Парадокс божественного замысла - страница 50



Форма сама по себе не представляет угрозы, пока остается в положении служения – как средство выражения, как оболочка для живого содержания, как временный сосуд. Но как только она начинает восприниматься как цель, как нечто самоценное, что должно быть сохранено ради него самого, она постепенно подменяет собой то, ради чего возникла. В этот момент религия утрачивает свою природу моста и превращается в преграду: вместо того чтобы соединять, она начинает охранять; вместо того чтобы вести, – ограничивать. Поэтому пророческий зов никогда не направлен к утверждению форм, хотя и звучит сквозь них; он не отменяет структуру, но и не позволяет ей стать окончательной. Его адрес – не коллективная идентичность, не общая принадлежность, а то различающее в человеке, что не может быть воспроизведено массово. В этом и заключается его неудобство для всякой религиозной традиции, стремящейся к устойчивости, согласованности, воспроизводимости – потому что пророчество не усредняет, не предлагает общего знаменателя, не объединяет вокруг ритуала или предписания. Оно различает, а потому выводит – не к новому порядку, а в пустыню, туда, где человек снова может услышать, не опираясь на готовое. И делает оно это не для того, чтобы разрушить, но чтобы освободить – от всего, что, даже сохраняя правильную форму, уже перестало быть живым.
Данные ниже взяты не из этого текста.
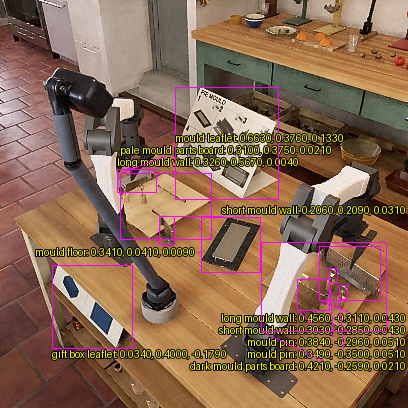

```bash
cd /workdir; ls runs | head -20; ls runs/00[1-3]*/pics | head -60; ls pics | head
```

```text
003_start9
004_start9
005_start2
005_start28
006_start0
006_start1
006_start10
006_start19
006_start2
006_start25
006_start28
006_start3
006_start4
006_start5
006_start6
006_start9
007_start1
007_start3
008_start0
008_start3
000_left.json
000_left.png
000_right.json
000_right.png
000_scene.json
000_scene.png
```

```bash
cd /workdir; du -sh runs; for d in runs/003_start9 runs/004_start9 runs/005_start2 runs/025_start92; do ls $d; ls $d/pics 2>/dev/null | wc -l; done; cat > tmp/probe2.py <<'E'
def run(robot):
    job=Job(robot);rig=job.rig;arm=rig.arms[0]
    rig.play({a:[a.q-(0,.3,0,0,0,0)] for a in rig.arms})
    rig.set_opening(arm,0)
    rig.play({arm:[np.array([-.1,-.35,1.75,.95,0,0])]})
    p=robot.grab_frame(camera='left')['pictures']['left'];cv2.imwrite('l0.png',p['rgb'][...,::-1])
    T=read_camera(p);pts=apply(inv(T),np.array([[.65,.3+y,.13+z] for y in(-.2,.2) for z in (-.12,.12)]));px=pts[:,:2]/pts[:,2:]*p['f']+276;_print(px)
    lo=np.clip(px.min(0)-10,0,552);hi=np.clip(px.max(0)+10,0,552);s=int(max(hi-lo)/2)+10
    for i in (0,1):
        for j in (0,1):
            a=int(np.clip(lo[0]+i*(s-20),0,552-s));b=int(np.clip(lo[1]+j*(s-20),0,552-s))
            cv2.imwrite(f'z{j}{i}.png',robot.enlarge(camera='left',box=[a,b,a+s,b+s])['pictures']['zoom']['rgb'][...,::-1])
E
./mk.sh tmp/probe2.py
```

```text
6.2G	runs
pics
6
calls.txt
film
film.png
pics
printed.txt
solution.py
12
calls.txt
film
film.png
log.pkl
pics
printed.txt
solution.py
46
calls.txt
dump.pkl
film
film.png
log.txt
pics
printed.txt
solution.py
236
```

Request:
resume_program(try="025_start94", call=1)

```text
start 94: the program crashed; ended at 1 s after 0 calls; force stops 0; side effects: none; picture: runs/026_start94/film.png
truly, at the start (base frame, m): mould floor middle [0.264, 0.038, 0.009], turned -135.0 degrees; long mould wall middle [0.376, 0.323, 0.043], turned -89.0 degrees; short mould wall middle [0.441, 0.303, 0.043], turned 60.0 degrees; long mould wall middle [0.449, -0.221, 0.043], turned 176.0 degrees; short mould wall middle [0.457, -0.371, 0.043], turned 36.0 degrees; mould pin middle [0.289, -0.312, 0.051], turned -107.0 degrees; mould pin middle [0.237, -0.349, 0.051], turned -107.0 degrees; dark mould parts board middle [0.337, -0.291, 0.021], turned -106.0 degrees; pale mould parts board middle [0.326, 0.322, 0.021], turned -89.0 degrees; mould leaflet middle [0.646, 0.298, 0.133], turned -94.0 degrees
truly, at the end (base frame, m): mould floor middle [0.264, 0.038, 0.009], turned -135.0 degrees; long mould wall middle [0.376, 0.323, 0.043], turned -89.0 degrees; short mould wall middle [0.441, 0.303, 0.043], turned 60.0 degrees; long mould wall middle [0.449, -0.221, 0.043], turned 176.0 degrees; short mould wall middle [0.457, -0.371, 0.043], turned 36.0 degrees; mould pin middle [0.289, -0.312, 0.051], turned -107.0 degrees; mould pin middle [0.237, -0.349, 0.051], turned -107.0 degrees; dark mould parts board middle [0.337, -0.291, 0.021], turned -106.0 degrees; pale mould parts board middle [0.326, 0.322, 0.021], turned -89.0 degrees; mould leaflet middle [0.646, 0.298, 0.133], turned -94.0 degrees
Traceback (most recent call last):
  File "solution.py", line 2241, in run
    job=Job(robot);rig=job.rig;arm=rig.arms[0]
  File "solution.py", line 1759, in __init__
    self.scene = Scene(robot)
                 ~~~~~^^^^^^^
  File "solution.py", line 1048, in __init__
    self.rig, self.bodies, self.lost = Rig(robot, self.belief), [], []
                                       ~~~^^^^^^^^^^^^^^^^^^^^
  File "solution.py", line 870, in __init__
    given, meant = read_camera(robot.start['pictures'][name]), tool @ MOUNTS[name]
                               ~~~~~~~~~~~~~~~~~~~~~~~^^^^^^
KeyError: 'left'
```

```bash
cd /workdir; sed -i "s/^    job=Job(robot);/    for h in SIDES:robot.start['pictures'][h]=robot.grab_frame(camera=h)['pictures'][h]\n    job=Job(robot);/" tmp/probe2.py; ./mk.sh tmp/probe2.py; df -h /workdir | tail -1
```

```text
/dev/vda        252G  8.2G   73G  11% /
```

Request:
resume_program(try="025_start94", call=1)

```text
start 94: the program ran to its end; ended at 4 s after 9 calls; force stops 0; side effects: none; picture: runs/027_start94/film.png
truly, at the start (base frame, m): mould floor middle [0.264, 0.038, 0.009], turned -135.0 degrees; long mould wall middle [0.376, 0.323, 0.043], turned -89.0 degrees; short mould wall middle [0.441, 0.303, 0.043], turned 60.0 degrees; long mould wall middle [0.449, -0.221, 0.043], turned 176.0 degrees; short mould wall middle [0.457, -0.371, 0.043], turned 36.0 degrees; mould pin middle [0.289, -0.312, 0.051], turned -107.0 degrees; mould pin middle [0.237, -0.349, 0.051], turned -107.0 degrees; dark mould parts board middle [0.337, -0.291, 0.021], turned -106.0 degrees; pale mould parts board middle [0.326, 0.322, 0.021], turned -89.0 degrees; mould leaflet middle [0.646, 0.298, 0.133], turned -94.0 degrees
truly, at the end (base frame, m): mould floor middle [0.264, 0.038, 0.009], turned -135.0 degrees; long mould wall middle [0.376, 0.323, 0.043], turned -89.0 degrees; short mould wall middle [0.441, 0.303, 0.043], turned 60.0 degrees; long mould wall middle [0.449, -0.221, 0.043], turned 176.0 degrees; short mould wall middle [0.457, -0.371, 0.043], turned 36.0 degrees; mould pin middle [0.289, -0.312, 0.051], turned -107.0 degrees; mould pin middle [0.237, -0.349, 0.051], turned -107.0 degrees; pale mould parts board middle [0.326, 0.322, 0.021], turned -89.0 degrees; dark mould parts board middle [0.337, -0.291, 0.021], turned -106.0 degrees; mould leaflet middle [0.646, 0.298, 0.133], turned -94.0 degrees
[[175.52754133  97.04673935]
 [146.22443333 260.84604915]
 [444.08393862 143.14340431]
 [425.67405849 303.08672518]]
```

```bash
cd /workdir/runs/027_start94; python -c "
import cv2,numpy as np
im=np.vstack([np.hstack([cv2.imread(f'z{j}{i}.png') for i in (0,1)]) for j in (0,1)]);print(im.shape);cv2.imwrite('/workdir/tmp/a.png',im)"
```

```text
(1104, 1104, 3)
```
Такой поворот невозможен без утраты. Он требует оставить то, что стало привычным, даже если оно свято. Требует выйти за пределы своей принадлежности – к народу, к храму, к тексту, – чтобы снова услышать то, что не укладывается ни в какую принадлежность. Это и есть «тшува» (покаяние) – не моральная исповедь, а онтологический возврат: от внешнего исполнения к внутреннему переживанию, от структуры к различающему вниманию. Это делает пророчество неучитываемым в религиозной логике. Оно не предлагает программу, не рисует путь, не дает метод. Оно говорит только одно: «Обратись», и это обращение не имеет внешнего адреса. Оно касается не конфессии, не ритуала, не формы жизни – оно касается того, из чего исходит само внимание. Пророчество не создает новый порядок – оно возвращает к живому началу.

Когда пророческое обращение не находит внутреннего отклика, когда призыв к повороту остается неуслышанным или интерпретируется как эмоциональное возбуждение, тогда пророческое слово, не изменяя своей природы, начинает обнажать конкретные формы, в которых накопилось наибольшее искажение – не потому, что они сами по себе ложны, а потому, что в них более всего очевиден разрыв между тем, что совершается, и тем, ради чего это когда-то было установлено. Пророк не начинает с критики культа, но он неизбежно приходит к ней, потому что культ, утративший связь с различением, становится главным препятствием для возвращения. То, что должно было быть формой отклика, становится механизмом самоуспокоения. То, что когда-то рождалось из трепета, теперь производится автоматически, по расписанию, в уверенности, что этого достаточно.

И здесь, когда внешняя религиозность окончательно отрывается от напряженного внимания к присутствию, пророк вынужден говорить не об абстрактном повороте, а о конкретных символах, утративших свою прозрачность. Его критика жертв, храмовой службы, праздников – это не отрицание их сути, а диагноз: святое не исчезло, но стало недоступным, потому что его заменили регулярным, хорошо организованным, но внутренне опустошенным исполнением.